A yer acompañé a mi hijo Gaizka en su presentación con el Deportivo Alavés. Después de cinco años sentí un cosquilleo especial al volver a pisar el césped de Mendizorroza, siempre bien cuidado por el fenómeno Ángel. Mirando una vez más a las gradas me vinieron los grandes recuerdos del 'Glorioso', como bien les gustaba llamar al equipo al gran Compañón y a Saracho. Siete hermosos años en el club liderado por Gonzalo Antón, el mejor presidente de la historia.

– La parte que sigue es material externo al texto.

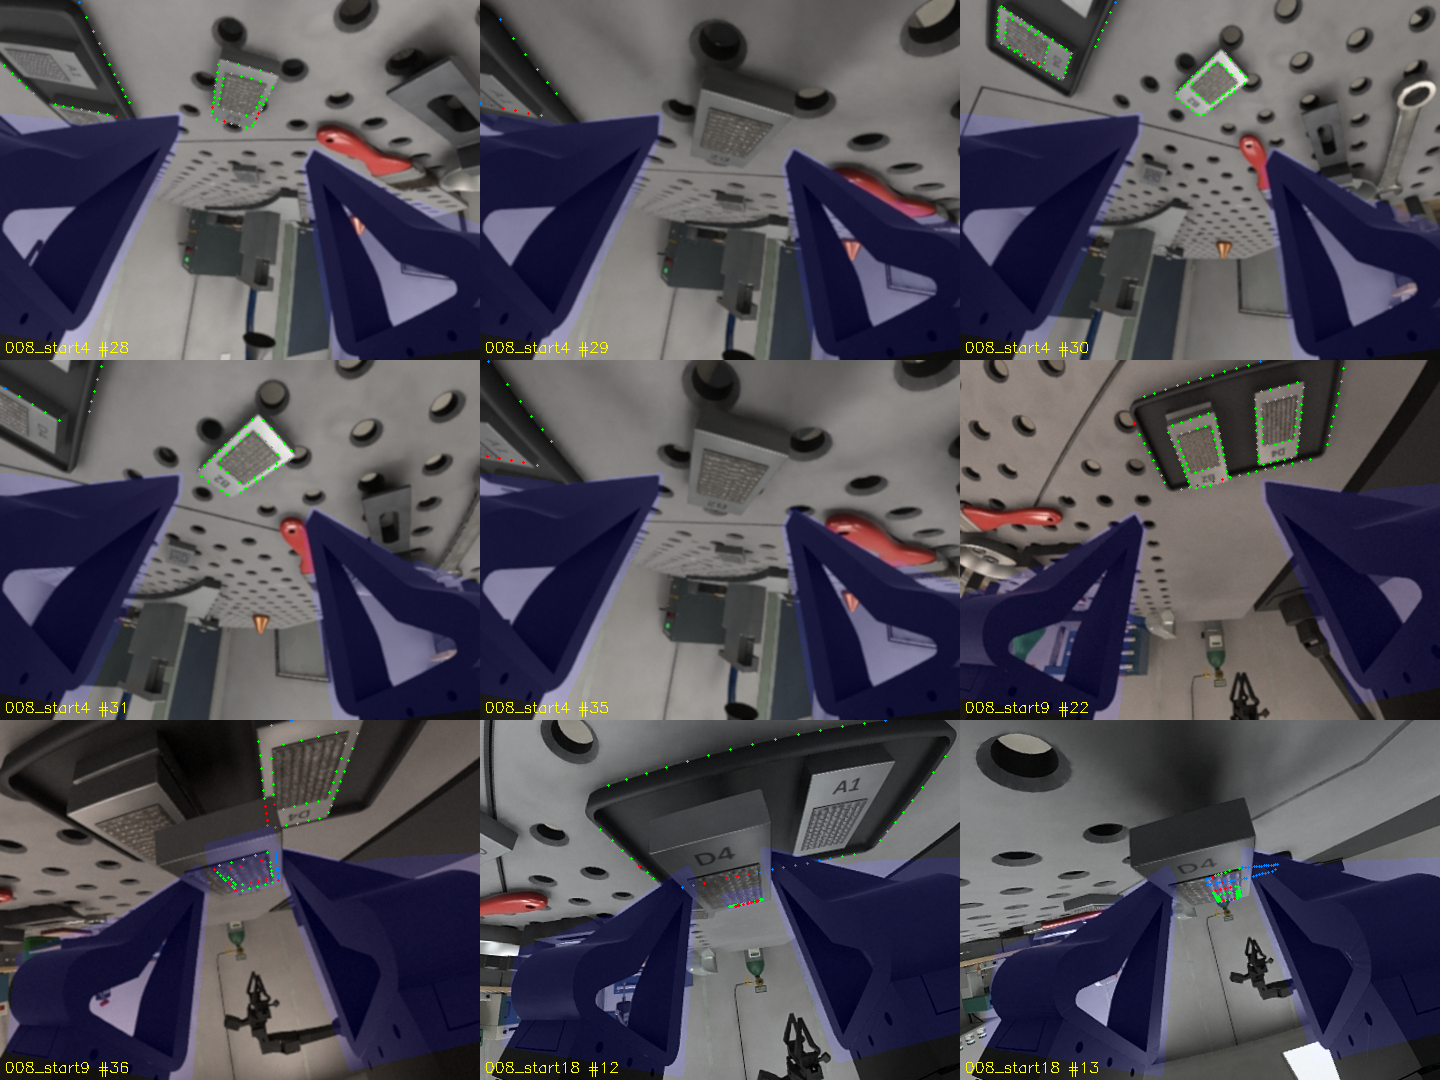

Pocas cosas quedan ya de aquella época, pero saludar al doctor Manu Goienetxea, pequeño gran hombre, departir con el actual presidente Fernando Ortiz de Zárate del esperanzador presente del club y conversar con el mejor futbolista alavés de todos los tiempos, Pablo Gómez, me hicieron revivir los grandes momentos de aquellos años. También pensar que todo lo que se edificó con paciencia y sacrificio durante muchas temporadas se vino abajo después en muy poco tiempo. ¡Qué difícil es conseguir una estabilidad y qué fácil perderla!
Me ha hecho mucha ilusión que mi hijo Gaizka haya recalado en el Deportivo Alavés. Seguro que lo dará todo en el campo y aportará experiencia y serenidad en el vestuario. Deseo el regreso de los mejores tiempos para el club y que entre todos hagan reverdecer los laureles de aquel gran Deportivo Alavés.